What causes chronic fatigue syndrome?

BMJ 2004; 329 doi: https://doi.org/10.1136/bmj.329.7472.928 (Published 21 October 2004) Cite this as: BMJ 2004;329:928
  1. Peter D White (p.d.white{at}qmul.ac.uk), professor of psychological medicine
  1. Barts and the London, Queen Mary School of Medicine and Dentistry, St Bartholomew's Hospital, London EC1A 7BE

    Infections, physical inactivity, and enhanced interoception may all play a part

    Chronic fatigue syndrome, also known as myalgic encephalomyelitis, is an illness of unknown nature and cause, but most medical authorities now accept its existence.13 Research about its cause has been hampered by the absence of a biological marker, the heterogeneous nature of the illness, and difficulties in differentiating cause from effect.2 3 Yet, some progress has been made, particularly when causes are divided into predisposing, triggering, and maintaining factors.

    Women get chronic fatigue syndrome more commonly than men for unknown reasons, although increasing evidence suggests a genetic influence on the illness.1 3 Premorbid mood disorders are replicated risk markers for chronic fatigue syndrome;1 3 the risks may be inflated by shared symptoms or they may be markers for those patients with comorbid mood disorders.1 35 Another replicated premorbid risk marker is increased consulting of a doctor for minor illnesses up to 15 years before diagnosis,w1 w2 suggesting a general vulnerability for either ill health or seeking health care, the latter possibly being mediated by comorbid anxiety.4

    Certain infectious illnesses, such as Epstein-Barr virus, Q fever, and viral meningitis, can trigger chronic fatigue syndrome;w3-w8 common upper respiratory infections do not.w3 w9 Little evidence exists of persistent infection in patients with chronic fatigue syndrome.w10 An immune cause has not been established,6 although preliminary research suggests that immune responses to exercise in these patients may be abnormal.w11 The symptoms of chronic fatigue syndrome are similar to the symptoms and consequent behaviour of people with acute infection.2 w12 A low cortisol level has repeatedly been found to be associated with chronic fatigue syndrome, and recent research suggests this may be secondary to the physical inactivity and sleep disturbance found with long standing chronic fatigue syndrome.7 w13 Illness maintaining factors may include illness beliefs that encourage avoidant coping.w14 w15

    Viner and Hotopf publish in this issue a 30 year cohort study of 16 567 babies born in 1970 (p 941), in which they report childhood predictions of self reported chronic fatigue syndrome and myalgic encephalomyelitis developing in adulthood.8 Their most important findings were that chronic fatigue syndrome was predicted by having a disabling illness in childhood and never or hardly ever doing sport out of school at age 10. Premorbid psychological distress in either the mother or the child did not predict the illness.
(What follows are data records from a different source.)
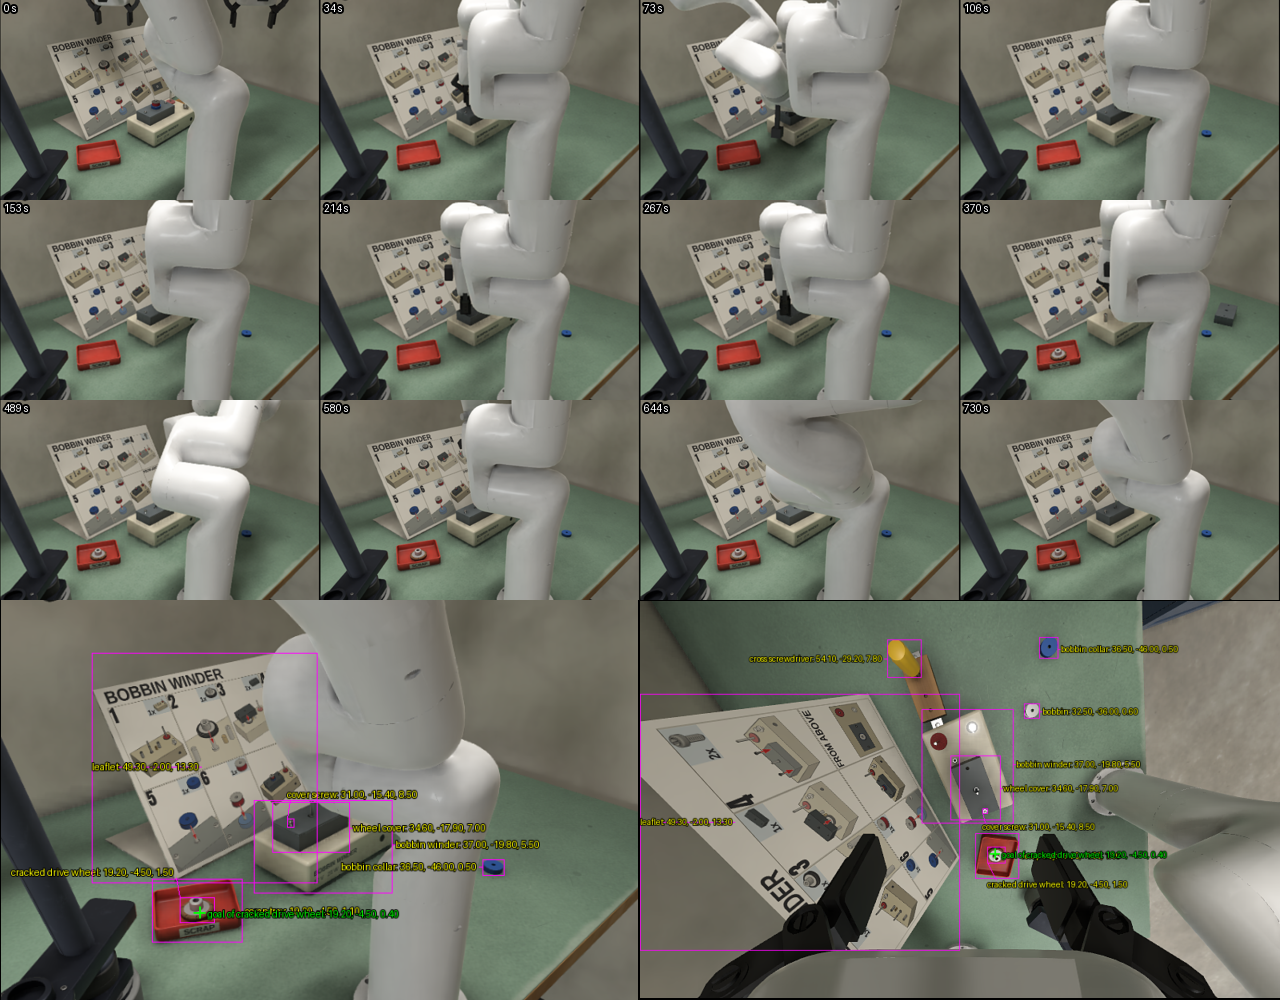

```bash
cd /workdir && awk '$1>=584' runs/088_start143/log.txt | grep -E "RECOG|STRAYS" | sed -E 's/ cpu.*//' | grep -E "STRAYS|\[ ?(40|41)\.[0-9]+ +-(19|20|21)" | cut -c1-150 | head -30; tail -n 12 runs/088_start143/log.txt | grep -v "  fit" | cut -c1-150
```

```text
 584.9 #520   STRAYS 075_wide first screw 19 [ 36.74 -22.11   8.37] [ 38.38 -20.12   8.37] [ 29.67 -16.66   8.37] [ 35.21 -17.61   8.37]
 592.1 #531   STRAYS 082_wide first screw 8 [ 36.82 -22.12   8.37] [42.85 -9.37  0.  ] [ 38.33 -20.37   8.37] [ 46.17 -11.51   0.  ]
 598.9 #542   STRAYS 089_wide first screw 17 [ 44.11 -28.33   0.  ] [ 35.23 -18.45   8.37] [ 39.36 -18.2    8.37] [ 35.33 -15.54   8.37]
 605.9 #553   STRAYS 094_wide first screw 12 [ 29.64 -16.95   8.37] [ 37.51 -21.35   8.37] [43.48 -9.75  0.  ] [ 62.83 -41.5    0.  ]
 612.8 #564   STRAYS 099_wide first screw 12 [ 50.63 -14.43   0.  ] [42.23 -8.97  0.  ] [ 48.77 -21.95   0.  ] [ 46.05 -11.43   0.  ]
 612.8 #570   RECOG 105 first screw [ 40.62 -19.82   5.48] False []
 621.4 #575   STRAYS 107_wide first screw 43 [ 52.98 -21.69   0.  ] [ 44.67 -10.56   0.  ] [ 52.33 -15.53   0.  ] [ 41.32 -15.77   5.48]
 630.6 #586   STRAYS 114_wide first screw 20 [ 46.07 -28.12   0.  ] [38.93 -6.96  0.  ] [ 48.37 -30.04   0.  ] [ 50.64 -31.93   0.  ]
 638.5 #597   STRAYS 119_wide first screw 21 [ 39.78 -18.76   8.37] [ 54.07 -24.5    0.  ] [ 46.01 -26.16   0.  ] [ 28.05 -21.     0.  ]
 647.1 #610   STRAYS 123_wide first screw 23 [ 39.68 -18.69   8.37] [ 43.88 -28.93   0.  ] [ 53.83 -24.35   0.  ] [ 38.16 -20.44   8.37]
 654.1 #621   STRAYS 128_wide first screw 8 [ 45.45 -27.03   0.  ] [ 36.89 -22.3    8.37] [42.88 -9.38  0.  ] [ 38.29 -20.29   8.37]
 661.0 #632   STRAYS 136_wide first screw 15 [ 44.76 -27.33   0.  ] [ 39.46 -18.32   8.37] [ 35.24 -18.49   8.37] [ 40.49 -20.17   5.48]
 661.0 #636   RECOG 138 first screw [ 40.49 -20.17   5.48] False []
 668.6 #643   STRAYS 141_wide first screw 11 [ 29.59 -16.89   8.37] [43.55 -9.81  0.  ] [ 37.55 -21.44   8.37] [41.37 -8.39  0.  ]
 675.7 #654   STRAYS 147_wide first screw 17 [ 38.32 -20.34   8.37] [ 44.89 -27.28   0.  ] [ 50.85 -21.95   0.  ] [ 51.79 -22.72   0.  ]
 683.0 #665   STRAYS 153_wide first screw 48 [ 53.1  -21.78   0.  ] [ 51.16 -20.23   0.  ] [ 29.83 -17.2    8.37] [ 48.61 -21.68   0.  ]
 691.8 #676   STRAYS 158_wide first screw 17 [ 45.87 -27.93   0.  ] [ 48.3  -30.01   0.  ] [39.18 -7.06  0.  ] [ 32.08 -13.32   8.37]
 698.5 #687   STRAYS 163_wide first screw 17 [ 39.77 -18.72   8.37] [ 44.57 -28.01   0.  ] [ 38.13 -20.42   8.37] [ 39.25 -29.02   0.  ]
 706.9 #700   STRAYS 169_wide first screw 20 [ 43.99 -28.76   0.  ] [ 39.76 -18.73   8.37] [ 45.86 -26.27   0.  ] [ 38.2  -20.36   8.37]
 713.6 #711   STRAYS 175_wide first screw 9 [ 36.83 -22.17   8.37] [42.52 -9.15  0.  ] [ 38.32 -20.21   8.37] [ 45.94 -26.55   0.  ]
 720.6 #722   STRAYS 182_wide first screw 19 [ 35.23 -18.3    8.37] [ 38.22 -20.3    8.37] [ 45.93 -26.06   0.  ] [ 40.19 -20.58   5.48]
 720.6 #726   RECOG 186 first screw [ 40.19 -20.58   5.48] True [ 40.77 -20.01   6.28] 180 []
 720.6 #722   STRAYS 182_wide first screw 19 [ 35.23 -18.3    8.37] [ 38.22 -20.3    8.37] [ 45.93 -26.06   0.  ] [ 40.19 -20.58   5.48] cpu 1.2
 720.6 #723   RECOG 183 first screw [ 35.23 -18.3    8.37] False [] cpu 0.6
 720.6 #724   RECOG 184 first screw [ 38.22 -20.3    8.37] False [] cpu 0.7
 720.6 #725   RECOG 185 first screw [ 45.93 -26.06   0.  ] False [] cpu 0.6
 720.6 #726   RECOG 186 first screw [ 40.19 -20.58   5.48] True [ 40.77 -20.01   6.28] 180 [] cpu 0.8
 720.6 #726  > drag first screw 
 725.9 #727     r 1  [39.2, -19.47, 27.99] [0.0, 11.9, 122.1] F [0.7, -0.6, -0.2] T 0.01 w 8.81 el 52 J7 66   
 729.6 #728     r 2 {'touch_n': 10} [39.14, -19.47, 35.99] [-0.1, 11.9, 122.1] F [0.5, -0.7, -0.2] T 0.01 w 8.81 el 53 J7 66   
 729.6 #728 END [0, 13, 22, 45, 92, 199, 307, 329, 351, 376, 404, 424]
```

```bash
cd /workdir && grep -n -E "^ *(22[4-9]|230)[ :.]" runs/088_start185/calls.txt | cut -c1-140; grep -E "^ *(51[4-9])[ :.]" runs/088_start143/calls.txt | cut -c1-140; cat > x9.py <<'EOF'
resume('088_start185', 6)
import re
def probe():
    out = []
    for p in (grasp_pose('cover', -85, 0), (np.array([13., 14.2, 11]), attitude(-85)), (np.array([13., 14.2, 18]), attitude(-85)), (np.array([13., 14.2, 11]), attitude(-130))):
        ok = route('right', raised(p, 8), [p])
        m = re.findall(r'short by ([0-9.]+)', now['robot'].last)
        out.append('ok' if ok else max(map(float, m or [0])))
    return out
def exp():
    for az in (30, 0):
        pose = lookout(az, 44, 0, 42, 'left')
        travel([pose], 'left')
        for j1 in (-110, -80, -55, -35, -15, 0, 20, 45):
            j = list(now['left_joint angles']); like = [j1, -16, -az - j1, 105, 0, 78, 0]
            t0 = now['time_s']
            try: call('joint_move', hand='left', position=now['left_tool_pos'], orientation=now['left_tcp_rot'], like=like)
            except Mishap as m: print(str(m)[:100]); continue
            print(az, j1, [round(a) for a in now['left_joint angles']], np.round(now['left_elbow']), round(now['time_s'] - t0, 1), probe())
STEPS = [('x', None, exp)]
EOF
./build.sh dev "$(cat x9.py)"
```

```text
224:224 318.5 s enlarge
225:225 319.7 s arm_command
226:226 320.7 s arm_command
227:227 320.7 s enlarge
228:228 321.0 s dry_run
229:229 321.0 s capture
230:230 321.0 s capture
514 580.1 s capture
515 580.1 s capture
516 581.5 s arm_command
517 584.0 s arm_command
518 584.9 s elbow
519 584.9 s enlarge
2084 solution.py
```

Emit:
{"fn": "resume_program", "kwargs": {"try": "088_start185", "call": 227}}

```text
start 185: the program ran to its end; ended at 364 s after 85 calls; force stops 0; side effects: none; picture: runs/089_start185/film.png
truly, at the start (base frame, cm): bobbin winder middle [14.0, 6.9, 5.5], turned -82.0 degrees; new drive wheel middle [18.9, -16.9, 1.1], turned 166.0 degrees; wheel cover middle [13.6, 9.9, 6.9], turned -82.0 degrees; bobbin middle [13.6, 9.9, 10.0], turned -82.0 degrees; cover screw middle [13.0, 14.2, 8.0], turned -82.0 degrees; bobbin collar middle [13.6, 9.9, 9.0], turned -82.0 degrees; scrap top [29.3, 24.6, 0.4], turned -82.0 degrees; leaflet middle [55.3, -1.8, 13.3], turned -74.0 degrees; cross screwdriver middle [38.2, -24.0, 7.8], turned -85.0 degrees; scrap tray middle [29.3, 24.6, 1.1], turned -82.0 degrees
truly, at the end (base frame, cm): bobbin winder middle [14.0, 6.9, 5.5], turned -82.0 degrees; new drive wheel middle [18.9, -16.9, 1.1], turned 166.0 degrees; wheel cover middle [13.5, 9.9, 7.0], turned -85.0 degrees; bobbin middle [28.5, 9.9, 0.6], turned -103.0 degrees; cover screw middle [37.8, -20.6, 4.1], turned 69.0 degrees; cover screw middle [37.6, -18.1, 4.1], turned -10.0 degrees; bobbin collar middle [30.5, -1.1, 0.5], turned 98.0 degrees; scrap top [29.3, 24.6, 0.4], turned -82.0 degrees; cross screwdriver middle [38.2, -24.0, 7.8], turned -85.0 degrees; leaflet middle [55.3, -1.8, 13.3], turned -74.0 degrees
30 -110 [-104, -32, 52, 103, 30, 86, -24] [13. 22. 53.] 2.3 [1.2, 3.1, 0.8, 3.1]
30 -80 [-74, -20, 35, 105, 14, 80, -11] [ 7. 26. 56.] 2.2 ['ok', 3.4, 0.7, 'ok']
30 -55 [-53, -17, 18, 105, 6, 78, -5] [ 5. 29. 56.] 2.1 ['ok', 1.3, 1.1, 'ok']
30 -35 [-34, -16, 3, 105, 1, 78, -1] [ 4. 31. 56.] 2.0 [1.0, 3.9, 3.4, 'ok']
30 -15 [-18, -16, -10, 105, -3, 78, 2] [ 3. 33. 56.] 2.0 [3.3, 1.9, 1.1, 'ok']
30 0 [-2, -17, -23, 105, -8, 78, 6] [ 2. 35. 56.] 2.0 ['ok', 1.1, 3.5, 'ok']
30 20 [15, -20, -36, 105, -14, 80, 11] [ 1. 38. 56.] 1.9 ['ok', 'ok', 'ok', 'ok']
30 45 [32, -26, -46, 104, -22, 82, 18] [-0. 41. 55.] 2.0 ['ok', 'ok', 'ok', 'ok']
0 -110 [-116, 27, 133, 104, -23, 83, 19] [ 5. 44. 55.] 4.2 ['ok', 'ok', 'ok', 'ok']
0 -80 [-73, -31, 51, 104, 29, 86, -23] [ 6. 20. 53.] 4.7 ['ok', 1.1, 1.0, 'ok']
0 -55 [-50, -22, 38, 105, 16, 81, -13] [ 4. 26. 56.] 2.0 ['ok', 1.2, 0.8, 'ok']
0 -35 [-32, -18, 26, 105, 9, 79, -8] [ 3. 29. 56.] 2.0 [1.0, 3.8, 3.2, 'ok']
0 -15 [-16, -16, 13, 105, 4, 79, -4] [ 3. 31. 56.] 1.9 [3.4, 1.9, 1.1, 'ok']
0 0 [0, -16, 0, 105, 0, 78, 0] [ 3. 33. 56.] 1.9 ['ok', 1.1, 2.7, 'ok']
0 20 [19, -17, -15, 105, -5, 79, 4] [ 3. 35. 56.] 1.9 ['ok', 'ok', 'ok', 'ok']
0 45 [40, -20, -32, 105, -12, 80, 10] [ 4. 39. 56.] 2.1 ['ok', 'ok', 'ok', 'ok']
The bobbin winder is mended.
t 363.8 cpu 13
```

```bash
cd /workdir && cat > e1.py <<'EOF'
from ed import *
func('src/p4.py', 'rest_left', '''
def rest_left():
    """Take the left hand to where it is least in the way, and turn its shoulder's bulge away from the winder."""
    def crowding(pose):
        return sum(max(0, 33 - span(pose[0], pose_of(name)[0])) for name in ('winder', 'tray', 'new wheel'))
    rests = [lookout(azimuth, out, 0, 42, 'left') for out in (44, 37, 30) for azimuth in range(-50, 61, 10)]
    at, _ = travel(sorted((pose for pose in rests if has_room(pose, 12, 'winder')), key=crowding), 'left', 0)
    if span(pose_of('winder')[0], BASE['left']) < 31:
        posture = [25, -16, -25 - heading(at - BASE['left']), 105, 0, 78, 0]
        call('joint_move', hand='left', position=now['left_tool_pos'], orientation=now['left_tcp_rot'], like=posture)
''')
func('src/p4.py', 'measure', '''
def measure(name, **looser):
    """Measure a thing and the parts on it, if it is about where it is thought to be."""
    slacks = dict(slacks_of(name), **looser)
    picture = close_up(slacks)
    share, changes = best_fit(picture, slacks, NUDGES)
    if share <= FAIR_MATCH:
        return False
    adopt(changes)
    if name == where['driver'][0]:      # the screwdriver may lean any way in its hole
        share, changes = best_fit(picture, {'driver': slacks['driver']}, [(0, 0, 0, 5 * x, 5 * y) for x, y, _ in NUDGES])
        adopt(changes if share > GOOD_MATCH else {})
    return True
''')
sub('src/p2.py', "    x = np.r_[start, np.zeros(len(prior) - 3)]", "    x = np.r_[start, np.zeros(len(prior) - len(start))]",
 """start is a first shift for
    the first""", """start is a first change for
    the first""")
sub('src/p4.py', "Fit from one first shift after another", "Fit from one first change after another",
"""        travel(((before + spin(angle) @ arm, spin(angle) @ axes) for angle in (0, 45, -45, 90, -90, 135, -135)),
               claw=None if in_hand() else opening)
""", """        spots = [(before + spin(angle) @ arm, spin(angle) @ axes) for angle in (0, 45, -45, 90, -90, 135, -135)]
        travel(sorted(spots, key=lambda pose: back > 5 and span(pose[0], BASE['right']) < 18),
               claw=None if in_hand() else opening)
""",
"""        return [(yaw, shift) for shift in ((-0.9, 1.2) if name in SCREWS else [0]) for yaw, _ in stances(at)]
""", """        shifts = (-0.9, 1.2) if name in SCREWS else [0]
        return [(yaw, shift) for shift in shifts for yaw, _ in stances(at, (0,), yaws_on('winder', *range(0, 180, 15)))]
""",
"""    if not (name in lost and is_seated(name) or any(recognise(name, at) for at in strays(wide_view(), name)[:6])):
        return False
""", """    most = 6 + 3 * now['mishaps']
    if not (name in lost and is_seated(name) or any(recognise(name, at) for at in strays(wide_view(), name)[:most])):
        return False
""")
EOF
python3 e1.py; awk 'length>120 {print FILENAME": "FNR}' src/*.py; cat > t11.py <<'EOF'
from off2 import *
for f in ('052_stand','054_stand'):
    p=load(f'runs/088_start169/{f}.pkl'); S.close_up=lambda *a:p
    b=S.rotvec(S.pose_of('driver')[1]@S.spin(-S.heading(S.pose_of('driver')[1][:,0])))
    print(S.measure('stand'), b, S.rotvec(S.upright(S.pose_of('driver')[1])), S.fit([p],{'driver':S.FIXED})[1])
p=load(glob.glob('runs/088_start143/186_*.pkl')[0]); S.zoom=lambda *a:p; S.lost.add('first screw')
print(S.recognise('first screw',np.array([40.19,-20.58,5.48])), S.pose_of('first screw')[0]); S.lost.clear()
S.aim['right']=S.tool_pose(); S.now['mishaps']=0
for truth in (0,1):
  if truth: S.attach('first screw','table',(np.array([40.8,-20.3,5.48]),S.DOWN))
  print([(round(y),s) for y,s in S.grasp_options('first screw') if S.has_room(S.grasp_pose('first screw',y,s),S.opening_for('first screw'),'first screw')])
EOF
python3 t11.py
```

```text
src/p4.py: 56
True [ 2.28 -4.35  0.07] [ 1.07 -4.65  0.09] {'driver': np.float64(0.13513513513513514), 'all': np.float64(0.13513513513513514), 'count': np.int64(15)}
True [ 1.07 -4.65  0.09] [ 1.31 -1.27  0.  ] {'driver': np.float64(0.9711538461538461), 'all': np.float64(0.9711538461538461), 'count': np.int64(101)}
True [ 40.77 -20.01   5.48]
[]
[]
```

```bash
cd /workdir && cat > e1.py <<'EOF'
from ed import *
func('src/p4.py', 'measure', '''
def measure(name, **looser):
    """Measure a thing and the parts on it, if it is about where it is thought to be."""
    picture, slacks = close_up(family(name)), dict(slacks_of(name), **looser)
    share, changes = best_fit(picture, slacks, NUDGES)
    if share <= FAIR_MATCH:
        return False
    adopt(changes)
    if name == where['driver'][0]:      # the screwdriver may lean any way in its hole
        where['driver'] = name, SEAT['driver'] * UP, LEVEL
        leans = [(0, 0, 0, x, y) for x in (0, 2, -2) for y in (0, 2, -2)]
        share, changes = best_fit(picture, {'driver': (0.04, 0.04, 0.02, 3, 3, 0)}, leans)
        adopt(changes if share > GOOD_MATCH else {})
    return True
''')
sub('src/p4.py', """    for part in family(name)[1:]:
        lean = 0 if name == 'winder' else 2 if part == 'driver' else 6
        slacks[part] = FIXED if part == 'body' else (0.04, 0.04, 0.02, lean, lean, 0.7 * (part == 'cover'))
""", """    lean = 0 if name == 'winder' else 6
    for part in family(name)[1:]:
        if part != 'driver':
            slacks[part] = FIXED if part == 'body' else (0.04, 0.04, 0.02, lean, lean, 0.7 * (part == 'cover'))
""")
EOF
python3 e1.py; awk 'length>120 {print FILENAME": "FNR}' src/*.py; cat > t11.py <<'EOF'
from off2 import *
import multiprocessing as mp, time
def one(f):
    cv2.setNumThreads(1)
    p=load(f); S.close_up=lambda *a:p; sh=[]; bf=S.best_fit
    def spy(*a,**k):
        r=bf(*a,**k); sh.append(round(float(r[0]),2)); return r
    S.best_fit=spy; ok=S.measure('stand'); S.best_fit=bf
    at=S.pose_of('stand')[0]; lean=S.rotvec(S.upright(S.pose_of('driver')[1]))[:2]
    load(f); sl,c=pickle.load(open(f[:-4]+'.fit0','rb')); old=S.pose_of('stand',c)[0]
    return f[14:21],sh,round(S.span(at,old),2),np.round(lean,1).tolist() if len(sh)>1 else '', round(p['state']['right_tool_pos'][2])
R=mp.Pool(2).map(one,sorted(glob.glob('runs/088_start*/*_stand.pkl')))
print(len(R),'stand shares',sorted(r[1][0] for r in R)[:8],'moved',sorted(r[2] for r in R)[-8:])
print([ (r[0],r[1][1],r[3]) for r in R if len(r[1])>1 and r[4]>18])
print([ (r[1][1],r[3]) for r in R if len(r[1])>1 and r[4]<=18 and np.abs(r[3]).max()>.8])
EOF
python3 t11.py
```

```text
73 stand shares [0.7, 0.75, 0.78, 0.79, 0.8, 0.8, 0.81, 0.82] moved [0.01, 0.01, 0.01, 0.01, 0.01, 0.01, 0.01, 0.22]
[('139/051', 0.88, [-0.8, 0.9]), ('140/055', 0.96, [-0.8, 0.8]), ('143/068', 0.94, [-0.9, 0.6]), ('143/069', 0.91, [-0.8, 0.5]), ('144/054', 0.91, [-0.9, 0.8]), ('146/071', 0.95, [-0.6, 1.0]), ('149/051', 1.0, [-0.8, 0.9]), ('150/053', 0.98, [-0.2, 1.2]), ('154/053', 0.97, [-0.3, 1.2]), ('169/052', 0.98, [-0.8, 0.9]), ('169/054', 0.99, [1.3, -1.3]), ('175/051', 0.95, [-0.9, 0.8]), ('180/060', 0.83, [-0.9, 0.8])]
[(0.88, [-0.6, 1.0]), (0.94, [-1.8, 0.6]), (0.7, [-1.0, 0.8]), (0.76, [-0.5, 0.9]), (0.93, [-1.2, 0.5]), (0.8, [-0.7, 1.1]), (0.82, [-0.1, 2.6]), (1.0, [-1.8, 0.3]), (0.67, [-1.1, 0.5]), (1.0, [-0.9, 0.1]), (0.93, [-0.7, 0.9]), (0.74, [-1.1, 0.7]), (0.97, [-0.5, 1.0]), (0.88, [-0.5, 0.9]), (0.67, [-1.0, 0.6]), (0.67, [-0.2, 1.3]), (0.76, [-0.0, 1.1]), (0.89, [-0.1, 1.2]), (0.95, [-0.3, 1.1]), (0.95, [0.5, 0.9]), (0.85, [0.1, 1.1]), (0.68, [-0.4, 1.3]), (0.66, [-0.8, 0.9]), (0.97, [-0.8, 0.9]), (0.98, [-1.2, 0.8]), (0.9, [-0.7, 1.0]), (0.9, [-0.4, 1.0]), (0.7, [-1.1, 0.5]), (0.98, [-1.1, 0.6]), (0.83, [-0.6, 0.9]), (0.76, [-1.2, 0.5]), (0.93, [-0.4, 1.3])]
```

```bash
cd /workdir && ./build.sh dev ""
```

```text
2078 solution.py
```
    Previous healthcare attendance for ill health does seem to predict corroborated chronic fatigue syndrome.w1 w2 Physical ill health in childhood seems to predispose to medically unexplained ill health in adulthood generally only when the childhood diagnosis is uncertain rather than established.w16 Neither the mother's nor the child's or adolescent's psychological distress predicted chronic fatigue syndrome, a finding that contrasts with most studies of both children and adults developing the illness.w17 w18 Data from Viner and Hotopf's study may be more reliable, having been gathered contemporaneously. We need to learn how certain childhood illnesses predispose people to later chronic fatigue syndrome.

    The novel finding was that 10 year old children who were reported by their mothers to “never or hardly ever” play sport in their spare time had twice the risk of chronic fatigue syndrome in adulthood. In contrast, school sport had no effect; this might be explained by the compulsory nature of some school sport. Although statistically significant being more sedentary was not a strong risk marker, since 84% of those who later developed chronic fatigue syndrome were not sedentary, although relying on self reports of chronic fatigue syndrome might have weakened predictions by including misdiagnoses.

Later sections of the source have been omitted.